Thinking up and preparing the questions requires a significant amount of time on the part of the instructors; this would seem to limit the use of this solution. “Question preparation is too complicated. This task remains a hurdle for instructors, and so it is our ICTE centre that prepares the layout of the PowerVote questionnaires. Today, at NVS, only 10% of teachers make use of these voting keypads,” explains a research engineer responsible for the school’s ICTE.
… But the method pays off
“We spend time preparing the questions, but the results speak for themselves. The instructors have noticed that the students are more involved when the voting handsets are used during class,” she explains. Interactive and fun instruction seems to have won over these veterinary students.
A new software programme is currently being studied to simplify question preparation. This would allow the National Veterinary School to increase the number of instructors who make use of the electronic PowerVote keypads.

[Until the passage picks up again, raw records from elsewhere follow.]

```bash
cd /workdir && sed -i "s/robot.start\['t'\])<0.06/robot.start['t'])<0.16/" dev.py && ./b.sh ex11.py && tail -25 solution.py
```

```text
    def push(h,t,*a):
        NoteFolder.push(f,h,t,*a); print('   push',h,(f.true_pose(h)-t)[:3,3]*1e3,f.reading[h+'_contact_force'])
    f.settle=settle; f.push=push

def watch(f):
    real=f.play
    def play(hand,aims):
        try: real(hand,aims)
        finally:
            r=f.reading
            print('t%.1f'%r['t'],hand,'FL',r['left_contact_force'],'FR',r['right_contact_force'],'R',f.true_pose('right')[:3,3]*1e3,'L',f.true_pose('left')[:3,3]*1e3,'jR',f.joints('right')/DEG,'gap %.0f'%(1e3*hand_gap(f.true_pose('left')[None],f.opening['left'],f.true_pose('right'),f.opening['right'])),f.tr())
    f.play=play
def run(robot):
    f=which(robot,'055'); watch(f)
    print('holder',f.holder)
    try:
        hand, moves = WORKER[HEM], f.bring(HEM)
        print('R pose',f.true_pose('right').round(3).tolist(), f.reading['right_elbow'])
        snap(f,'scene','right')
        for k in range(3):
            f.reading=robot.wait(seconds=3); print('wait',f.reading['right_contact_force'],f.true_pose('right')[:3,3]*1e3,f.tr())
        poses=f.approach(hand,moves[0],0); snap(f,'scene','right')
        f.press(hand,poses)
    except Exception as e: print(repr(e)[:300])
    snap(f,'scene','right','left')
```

Experience of a Medical Faculty
The monthly presentation of multidisciplinary clinical cases has offered the faculty, for the past few years already, a new, interactive method for continuing medical training, allowing it to gather together and improve communication between doctors from diverse backgrounds, which today’s hyper-specialisation tends to isolate.
In this manner, general practitioners and specialists in and outside the hospital are brought together.
During 2 hours, 6 varied clinical cases are presented via video and thanks to information technology with the use of voting keypads each device recording the vote of 3 or 4 doctors gathered together on some fifteen small, friendly tables.
The faculty plans on organising video conferences and making these training sessions available online to gather together geographically remote practitioners.
The Civic Education day – in partnership with PowerVote
During this day, young people are given tests developed by the Ministry of Education which are meant, among other things, to identify young people with reading difficulties. In order to modernise the procedure and speed up the processing of the results, the Ministry of Education joined forces with PowerVote to set up a system of interactive voting keypads to carry out this testing. In particular, these interactive devices allow for reliable, rapid correction, as well as the economising of paper for each test.
One of the tests given to the young participants allows for the identification of reading and writing difficulties. Each test-taker has their own PowerVote voting keypad to answer questions displayed on a video-projector screen. The results are instantaneously corrected, thereby facilitating the organisation of this nationwide test. The test results provide quantitative data on 17- to 18-year-olds. Discovering the scale of this phenomenon allows the Agency for the Fight Against Illiteracy to carry out a more effective policy.
A reliable, instantaneous study of the target population
Analysis of the Civic Education day test results gives an idea of the geographical distribution of 17- and 18-year-olds in difficulty (4.9%). National Service Department staff members meet individually with these young people in order to present to them all means liable to aid their insertion, via local initiatives and programmes.
The use of these electronic voting keypads facilitates the detection of these reading and writing difficulties by rendering the identification process faster and more effective.
Thanks to interactive voting keypads, the Ministry of Education has been successful in identifying young people in difficulty. Each year, tests carried out during the Civic education day allow for an effective, rapid identification of 17- and 18-year-olds with scholastic difficulties.